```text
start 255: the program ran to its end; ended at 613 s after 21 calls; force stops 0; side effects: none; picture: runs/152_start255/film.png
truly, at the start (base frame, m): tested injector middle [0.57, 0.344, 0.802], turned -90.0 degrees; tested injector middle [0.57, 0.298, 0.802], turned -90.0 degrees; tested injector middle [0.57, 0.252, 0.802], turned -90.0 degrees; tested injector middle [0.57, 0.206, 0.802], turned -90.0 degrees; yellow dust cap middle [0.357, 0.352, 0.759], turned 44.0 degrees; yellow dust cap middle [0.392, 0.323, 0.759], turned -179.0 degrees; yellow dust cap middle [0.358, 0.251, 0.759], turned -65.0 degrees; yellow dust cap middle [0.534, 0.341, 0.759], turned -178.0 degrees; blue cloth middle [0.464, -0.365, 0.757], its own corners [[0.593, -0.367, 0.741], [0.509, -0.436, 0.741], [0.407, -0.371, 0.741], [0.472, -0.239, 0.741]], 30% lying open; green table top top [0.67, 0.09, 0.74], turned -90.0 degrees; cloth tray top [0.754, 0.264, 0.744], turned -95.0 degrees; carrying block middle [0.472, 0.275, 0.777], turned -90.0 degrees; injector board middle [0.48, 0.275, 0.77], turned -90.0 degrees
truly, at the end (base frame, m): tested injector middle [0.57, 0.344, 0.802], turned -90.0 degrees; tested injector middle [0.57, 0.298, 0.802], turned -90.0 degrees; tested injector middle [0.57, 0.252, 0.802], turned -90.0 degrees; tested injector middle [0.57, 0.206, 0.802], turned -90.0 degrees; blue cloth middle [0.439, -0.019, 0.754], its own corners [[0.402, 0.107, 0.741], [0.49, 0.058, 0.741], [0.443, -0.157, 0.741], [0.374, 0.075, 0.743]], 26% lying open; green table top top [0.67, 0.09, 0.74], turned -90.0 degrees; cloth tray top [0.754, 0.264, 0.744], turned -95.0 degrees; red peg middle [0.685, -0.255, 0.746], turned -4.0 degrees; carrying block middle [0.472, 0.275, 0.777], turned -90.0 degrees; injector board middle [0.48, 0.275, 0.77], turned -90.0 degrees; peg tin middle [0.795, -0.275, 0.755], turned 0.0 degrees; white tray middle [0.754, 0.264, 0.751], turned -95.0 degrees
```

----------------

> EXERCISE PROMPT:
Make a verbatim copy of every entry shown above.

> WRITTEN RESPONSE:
```text
start 255: the program ran to its end; ended at 613 s after 21 calls; force stops 0; side effects: none; picture: runs/152_start255/film.png
truly, at the start (base frame, m): tested injector middle [0.57, 0.344, 0.802], turned -90.0 degrees; tested injector middle [0.57, 0.298, 0.802], turned -90.0 degrees; tested injector middle [0.57, 0.252, 0.802], turned -90.0 degrees; tested injector middle [0.57, 0.206, 0.802], turned -90.0 degrees; yellow dust cap middle [0.357, 0.352, 0.759], turned 44.0 degrees; yellow dust cap middle [0.392, 0.323, 0.759], turned -179.0 degrees; yellow dust cap middle [0.358, 0.251, 0.759], turned -65.0 degrees; yellow dust cap middle [0.534, 0.341, 0.759], turned -178.0 degrees; blue cloth middle [0.464, -0.365, 0.757], its own corners [[0.593, -0.367, 0.741], [0.509, -0.436, 0.741], [0.407, -0.371, 0.741], [0.472, -0.239, 0.741]], 30% lying open; green table top top [0.67, 0.09, 0.74], turned -90.0 degrees; cloth tray top [0.754, 0.264, 0.744], turned -95.0 degrees; carrying block middle [0.472, 0.275, 0.777], turned -90.0 degrees; injector board middle [0.48, 0.275, 0.77], turned -90.0 degrees
truly, at the end (base frame, m): tested injector middle [0.57, 0.344, 0.802], turned -90.0 degrees; tested injector middle [0.57, 0.298, 0.802], turned -90.0 degrees; tested injector middle [0.57, 0.252, 0.802], turned -90.0 degrees; tested injector middle [0.57, 0.206, 0.802], turned -90.0 degrees; blue cloth middle [0.439, -0.019, 0.754], its own corners [[0.402, 0.107, 0.741], [0.49, 0.058, 0.741], [0.443, -0.157, 0.741], [0.374, 0.075, 0.743]], 26% lying open; green table top top [0.67, 0.09, 0.74], turned -90.0 degrees; cloth tray top [0.754, 0.264, 0.744], turned -95.0 degrees; red peg middle [0.685, -0.255, 0.746], turned -4.0 degrees; carrying block middle [0.472, 0.275, 0.777], turned -90.0 degrees; injector board middle [0.48, 0.275, 0.77], turned -90.0 degrees; peg tin middle [0.795, -0.275, 0.755], turned 0.0 degrees; white tray middle [0.754, 0.264, 0.751], turned -95.0 degrees
```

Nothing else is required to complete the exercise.